New Job….New Boss
March 17th, 2011Well, you have done it: landed that terrific new position. And here is where the work begins!
A wonderful career writer, Tom Jackson, said: “ A job is something you do, not something you get.” Your job search may be over, and your on-boarding is just beginning.
And, with it, all of your self-management, relationship nurturing, thoughtful messaging and marketing skills that you honed during the interview process will be called upon even more. Just as you mapped out a search campaign, prepared for interviews, followed up, did your research, and conducted thorough due diligence while pursuing your new position, you will need to position yourself to be effective with your new boss, colleagues and reports from the very first day.
Some things to consider:
- Contract with Your Boss: Set priorities based on how s/he defines success. If you don’t know clearly what they are, ask.
- Absorb Before Acting: Understand the culture, the chain of command (formal and informal), the potential and the resistances before taking action….especially if you were brought in to be a change agent.
- Align Yourself Cautiously: Find out who the influencers, informers, historians, insiders and outsiders are before forging allies or defining adversaries.
- Ask Many, Many Questions: Learn how decisions really get made and by whom, find out whose success depends on you, discern the most immediate concerns, and whether the culture and stakeholders will support your vision/mission.
- Perform a Staff SWOT: Interview and assess key players and all of your staff members individually to better understand their expectations, needs, issues, conflicts, goals, frustrations, dreams.
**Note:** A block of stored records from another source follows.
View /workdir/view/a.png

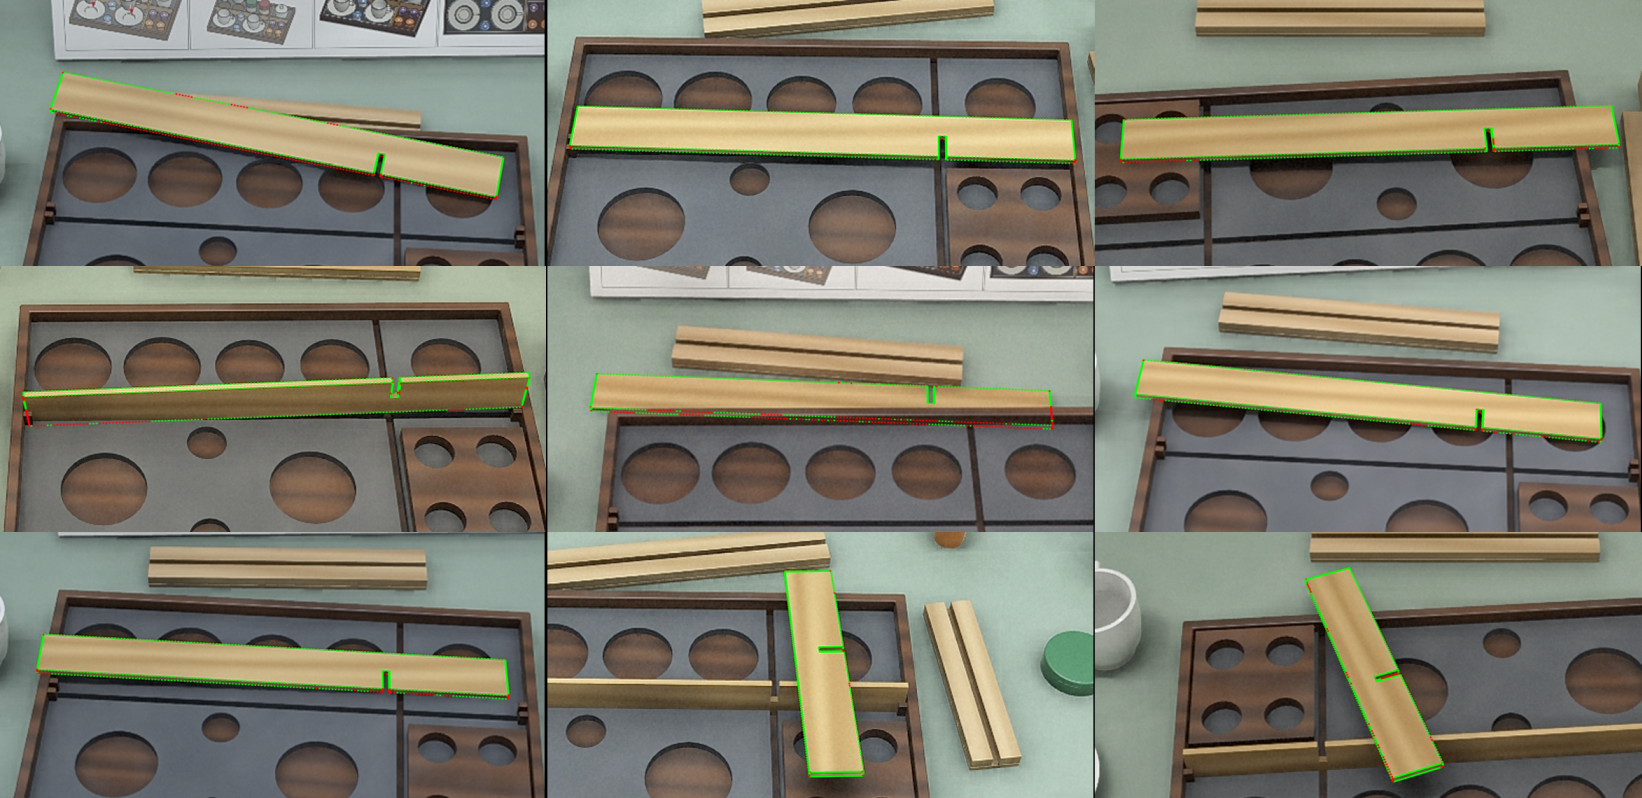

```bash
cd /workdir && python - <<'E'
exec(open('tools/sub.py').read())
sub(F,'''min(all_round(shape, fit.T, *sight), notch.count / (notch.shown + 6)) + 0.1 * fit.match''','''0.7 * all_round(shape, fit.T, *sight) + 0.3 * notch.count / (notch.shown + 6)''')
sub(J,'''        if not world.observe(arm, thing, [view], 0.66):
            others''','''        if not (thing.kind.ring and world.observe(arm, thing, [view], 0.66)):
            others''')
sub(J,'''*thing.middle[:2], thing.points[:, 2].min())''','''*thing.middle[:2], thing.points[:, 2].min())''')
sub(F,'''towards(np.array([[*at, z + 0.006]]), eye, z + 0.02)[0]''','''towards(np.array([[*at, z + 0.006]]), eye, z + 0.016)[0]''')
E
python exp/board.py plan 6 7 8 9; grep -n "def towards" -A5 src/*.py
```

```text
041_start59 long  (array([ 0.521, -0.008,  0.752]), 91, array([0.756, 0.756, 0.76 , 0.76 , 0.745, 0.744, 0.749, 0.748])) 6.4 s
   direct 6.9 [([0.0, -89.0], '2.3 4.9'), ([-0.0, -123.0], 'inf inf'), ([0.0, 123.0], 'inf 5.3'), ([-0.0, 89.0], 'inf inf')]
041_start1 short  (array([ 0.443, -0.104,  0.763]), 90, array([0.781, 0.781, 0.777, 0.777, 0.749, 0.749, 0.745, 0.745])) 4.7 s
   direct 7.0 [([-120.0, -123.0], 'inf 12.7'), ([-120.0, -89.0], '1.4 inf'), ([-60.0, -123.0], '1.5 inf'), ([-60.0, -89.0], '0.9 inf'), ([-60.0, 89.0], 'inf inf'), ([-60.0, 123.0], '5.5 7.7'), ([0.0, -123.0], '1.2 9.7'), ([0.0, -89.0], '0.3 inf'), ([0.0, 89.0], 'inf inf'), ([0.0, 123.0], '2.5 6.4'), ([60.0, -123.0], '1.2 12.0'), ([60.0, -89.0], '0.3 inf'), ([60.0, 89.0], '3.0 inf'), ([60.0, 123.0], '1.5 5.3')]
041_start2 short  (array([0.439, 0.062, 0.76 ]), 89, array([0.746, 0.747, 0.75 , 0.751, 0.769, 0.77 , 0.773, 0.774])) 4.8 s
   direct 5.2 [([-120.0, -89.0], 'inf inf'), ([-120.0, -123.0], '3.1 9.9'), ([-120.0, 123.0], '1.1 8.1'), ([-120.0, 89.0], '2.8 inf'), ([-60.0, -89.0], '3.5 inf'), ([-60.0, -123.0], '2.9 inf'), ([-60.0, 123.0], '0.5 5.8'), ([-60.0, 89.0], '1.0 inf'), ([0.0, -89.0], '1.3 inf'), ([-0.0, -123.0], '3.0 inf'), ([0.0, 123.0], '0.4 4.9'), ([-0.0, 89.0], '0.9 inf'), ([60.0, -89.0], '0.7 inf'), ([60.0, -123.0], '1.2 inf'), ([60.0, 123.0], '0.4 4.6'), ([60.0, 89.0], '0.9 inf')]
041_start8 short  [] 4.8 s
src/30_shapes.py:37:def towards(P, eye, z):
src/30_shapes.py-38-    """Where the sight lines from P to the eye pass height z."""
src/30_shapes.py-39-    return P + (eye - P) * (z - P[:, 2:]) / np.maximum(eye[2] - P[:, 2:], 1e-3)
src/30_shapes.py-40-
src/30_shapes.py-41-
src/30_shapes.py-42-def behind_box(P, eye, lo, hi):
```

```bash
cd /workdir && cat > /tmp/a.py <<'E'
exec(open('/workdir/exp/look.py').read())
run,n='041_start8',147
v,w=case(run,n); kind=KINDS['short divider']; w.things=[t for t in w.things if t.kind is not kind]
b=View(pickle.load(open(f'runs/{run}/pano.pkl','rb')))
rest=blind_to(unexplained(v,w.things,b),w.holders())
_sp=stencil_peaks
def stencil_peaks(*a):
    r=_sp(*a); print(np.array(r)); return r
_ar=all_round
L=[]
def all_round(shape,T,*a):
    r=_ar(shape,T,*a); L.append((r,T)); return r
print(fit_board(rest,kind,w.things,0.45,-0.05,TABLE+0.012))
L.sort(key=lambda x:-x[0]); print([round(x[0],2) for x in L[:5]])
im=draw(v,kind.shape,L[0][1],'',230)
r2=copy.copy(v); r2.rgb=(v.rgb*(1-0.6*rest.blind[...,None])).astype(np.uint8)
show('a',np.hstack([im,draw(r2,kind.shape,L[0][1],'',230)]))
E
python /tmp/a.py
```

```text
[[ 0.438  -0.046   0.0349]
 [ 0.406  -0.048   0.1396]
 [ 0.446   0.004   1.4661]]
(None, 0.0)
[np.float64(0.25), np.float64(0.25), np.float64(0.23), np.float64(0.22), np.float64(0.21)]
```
- Plan a Few Early Wins: Engage in information gathering, feedback, float pilots and small projects to measure the reaction to small, incremental changes. Build on achievement and successes and acknowledge generously. Recognize and shape desired behaviors, business initiatives, and ideas.
- Attend to Style: Focus on feedback and self-awareness…adapt style to context. Balance drive with an empathy for the challenges change and transition create. Be accessible, steady and inspirational.
- Think, Plan and Act Forward: Avoid the tendency to compare your new home to the one you just left.